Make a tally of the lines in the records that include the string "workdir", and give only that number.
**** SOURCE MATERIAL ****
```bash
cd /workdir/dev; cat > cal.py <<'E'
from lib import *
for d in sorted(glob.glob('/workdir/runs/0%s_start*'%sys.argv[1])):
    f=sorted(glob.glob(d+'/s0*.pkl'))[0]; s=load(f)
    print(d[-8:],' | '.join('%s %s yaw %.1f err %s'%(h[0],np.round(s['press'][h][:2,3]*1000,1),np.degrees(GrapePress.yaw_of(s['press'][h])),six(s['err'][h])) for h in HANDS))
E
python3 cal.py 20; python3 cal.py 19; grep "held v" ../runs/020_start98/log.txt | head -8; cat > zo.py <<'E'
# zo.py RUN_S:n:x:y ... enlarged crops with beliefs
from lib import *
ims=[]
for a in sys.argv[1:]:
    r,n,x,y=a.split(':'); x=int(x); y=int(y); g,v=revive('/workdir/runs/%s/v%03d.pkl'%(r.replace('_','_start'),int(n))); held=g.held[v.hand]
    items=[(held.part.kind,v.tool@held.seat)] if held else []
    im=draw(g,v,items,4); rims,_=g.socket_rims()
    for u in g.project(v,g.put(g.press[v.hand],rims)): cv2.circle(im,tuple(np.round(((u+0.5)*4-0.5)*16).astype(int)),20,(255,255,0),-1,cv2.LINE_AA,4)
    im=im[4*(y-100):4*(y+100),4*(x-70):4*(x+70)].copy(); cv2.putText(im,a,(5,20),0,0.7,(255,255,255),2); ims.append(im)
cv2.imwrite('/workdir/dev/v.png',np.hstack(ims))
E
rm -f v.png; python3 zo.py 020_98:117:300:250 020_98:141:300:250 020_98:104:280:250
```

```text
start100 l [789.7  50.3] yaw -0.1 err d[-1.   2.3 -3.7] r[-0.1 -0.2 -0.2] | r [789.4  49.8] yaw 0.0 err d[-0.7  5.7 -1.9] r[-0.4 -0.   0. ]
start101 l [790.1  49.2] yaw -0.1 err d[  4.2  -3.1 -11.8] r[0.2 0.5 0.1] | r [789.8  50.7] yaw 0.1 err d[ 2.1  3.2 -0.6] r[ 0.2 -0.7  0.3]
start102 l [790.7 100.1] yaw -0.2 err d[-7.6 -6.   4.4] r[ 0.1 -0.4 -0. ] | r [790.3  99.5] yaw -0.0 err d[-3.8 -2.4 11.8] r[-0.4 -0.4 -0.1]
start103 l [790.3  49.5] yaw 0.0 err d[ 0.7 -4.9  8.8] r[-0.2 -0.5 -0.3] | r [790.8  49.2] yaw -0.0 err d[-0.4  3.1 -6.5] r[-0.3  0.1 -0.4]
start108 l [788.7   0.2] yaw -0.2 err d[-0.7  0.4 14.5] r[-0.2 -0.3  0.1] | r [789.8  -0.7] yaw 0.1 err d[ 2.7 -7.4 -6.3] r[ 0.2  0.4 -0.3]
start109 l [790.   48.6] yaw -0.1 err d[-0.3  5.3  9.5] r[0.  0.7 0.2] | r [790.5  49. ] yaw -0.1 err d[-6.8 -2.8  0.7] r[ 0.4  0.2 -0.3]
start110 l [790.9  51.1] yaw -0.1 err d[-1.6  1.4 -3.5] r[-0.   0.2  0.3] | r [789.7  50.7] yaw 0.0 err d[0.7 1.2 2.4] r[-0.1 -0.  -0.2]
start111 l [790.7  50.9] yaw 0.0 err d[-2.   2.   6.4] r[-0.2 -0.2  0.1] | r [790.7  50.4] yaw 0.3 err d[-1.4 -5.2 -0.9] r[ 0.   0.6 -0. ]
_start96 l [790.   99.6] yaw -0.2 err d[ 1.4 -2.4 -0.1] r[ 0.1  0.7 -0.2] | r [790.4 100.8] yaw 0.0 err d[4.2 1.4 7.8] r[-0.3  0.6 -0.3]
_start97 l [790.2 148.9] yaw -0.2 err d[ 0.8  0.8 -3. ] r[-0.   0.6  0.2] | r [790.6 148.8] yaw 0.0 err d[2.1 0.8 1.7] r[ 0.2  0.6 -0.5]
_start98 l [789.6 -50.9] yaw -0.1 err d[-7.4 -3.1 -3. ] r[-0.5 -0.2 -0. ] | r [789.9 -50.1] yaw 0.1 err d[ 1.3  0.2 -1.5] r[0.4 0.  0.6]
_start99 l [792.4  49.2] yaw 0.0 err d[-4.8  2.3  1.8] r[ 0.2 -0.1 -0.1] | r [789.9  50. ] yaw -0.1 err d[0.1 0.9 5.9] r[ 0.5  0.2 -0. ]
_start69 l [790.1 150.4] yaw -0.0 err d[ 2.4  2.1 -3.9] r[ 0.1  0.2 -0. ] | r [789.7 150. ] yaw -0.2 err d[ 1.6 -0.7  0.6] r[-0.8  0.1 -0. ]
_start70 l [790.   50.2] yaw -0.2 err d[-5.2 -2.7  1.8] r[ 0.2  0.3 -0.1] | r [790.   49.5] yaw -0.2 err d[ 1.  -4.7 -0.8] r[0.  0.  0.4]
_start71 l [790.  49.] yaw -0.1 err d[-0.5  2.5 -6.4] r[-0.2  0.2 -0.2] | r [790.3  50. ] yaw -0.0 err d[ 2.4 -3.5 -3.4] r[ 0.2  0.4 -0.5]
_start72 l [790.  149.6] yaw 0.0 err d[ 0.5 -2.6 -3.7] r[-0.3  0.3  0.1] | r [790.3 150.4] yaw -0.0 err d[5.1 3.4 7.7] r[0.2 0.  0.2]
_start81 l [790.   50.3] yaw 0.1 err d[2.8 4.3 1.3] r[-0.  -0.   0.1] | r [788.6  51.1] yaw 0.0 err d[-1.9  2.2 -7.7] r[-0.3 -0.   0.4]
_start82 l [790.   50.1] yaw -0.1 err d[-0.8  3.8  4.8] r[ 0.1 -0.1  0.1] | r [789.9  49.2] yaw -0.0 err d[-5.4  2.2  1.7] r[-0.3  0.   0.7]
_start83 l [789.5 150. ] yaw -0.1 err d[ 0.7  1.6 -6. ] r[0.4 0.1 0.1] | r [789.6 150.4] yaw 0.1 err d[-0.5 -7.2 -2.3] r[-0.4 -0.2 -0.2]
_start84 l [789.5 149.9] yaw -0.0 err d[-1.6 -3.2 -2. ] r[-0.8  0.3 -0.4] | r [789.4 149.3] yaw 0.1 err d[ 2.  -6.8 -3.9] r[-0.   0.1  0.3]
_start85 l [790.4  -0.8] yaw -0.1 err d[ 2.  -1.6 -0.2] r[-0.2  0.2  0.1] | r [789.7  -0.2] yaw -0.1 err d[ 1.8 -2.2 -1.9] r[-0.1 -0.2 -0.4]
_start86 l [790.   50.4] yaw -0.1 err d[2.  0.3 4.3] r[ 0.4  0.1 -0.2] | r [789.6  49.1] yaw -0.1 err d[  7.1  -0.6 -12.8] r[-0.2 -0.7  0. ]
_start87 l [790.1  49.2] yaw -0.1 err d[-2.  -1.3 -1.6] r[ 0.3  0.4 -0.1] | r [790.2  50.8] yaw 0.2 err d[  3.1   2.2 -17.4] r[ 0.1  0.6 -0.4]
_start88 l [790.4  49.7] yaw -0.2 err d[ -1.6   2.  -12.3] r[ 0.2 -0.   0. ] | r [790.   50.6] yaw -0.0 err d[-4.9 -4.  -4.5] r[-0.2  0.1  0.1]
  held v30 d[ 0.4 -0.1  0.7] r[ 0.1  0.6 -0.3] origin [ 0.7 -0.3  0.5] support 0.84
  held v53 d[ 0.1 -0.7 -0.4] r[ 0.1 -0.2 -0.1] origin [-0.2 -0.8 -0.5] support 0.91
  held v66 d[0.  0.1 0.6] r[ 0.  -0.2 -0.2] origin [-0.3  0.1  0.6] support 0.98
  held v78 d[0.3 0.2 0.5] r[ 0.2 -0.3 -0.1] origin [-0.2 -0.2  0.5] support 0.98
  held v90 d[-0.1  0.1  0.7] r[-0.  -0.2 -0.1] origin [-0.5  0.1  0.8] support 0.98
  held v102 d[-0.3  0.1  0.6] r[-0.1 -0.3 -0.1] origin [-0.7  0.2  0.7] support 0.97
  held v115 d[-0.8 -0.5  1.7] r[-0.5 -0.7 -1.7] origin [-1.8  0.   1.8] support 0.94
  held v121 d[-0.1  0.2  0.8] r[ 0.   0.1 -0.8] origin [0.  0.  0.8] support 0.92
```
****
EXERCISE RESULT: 4